The only division to perform better than last year’s results was TJX International, which includes Europe and Australia. TJX’s European operations struggled earlier this year due to execution issues, but the unit’s comparable sales rose 7% in the quarter, compared with 1% a year ago.

Last quarter, the company announced it would take 35% equity Acquired Dubai-based retailer Brands for Less for $360 million. The private label is the only major discount brand in the region and operates more than 100 stores and e-commerce operations primarily in the United Arab Emirates and Saudi Arabia.

On Wednesday, TJX announced plans to enter Spain in early 2026 with TK Maxx.

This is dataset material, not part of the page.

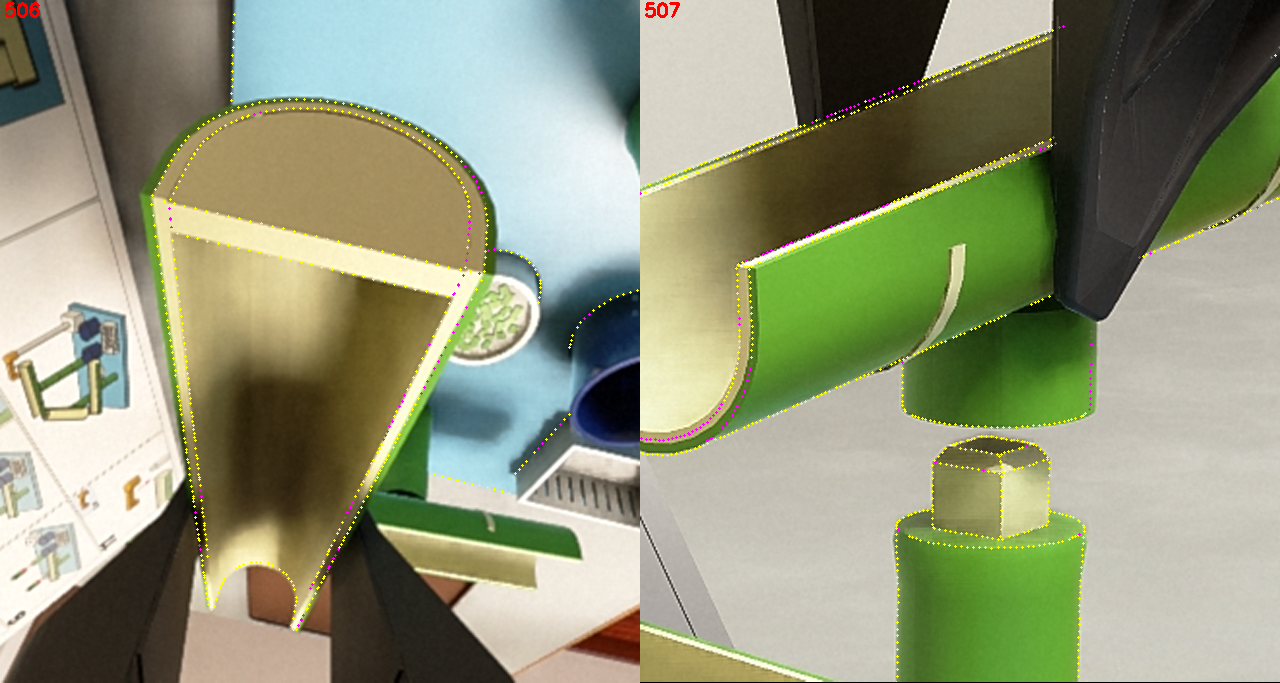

Ahead of the company’s report, some analysts were concerned about TJX and other discount retailers such as burlington store and Ross Store Unseasonably warm weather in October could have a disproportionate impact. Bank of America analysts wrote in a research note that off-price retailers tend to be more vulnerable to adverse weather patterns than traditional retailers because low-income shoppers typically buy items when they need them, rather than ahead of time.

In the fall, clothing-heavy retailers like TJX want shoppers to come in and stock up on new outerwear and other gear for cooler weather. If low-income consumers delay purchases because of warm weather, it could hurt TJX’s sales.

However, warmer-than-expected weather does not appear to have had a significant impact on TJX’s sales.